CMS Modernizes Payment Accuracy and Significantly Cuts Spending Waste while Improving Chronic Disease Management for Medicare Beneficiaries

CMS.gov - Press Release 10/31/2025 - CMS Modernizes Payment Accuracy and Significantly Cuts Spending... 

 

excerpts from the above link ~

The Centers for Medicare & Medicaid Services (CMS) is increasing quality of care for Medicare beneficiaries while significantly reducing unnecessary spending and promoting payment accuracy.
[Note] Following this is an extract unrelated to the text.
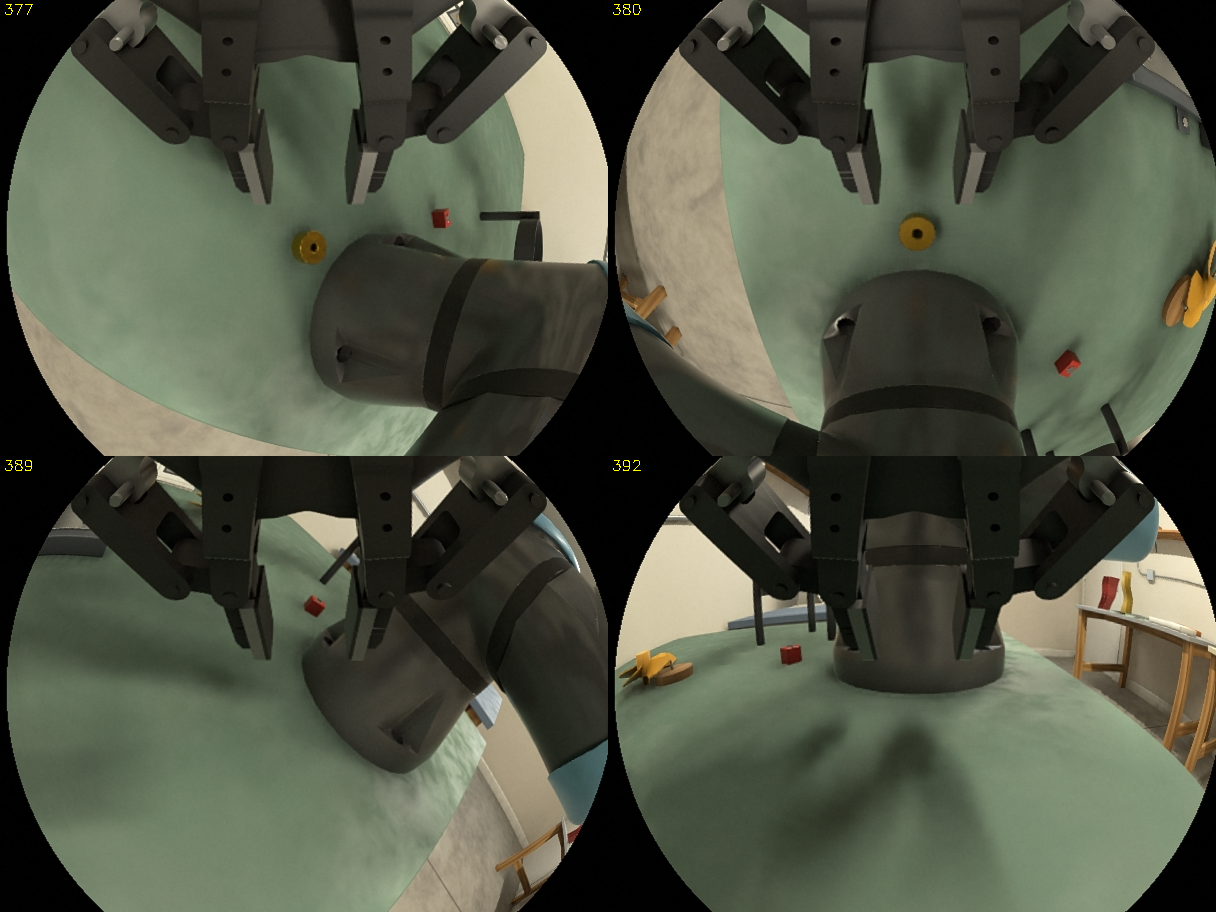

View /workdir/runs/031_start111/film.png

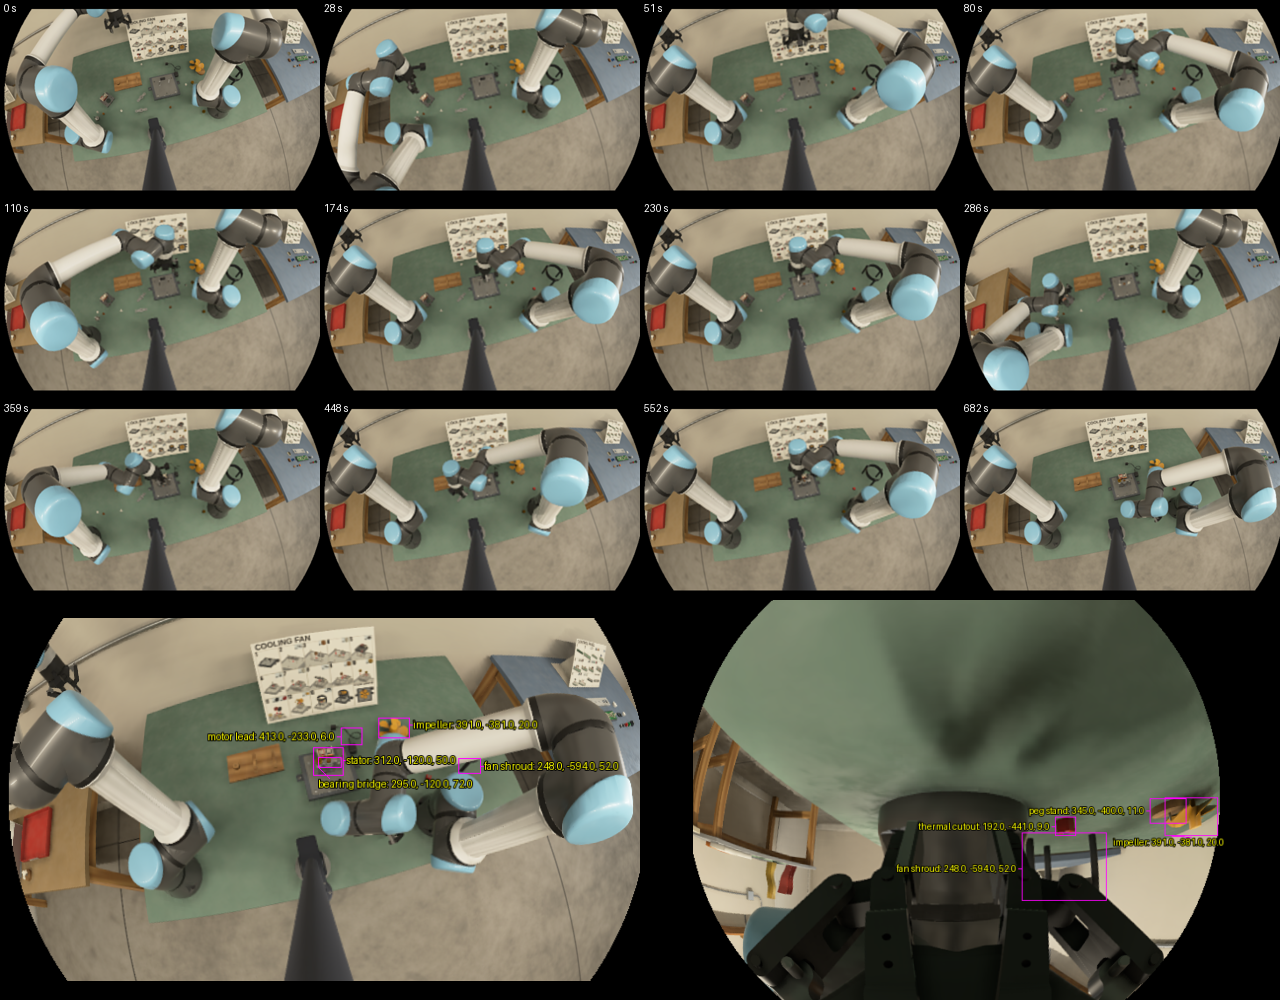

The calendar year (CY) 2026 Medicare Physician Fee Schedule (PFS) final rule advances primary care management through improved quality measures, reduces waste and unnecessary use of skin substitutes, and introduces a new payment model focused on improving care for chronic disease management.

 

Modernizing Payment Accuracy 

In the CY 2026 Physician Fee Schedule (PFS) final rule, CMS is finalizing a modest -2.5% efficiency adjustment to select services to better recognize that some services are likely to become more efficient over time, as compared to time-based services like office visits or behavioral health therapy. The efficiency adjustment targets services that have likely become able to be furnished more efficiently over time but still retain valuations based on outdated assumptions. Examples include surgical procedures, diagnostic imaging interpretation, outpatient interventions, interventional pain management, and orthopedic services. These tend to benefit from technological advancements or standardized workflows that reduce time and resource use, without corresponding payment adjustments.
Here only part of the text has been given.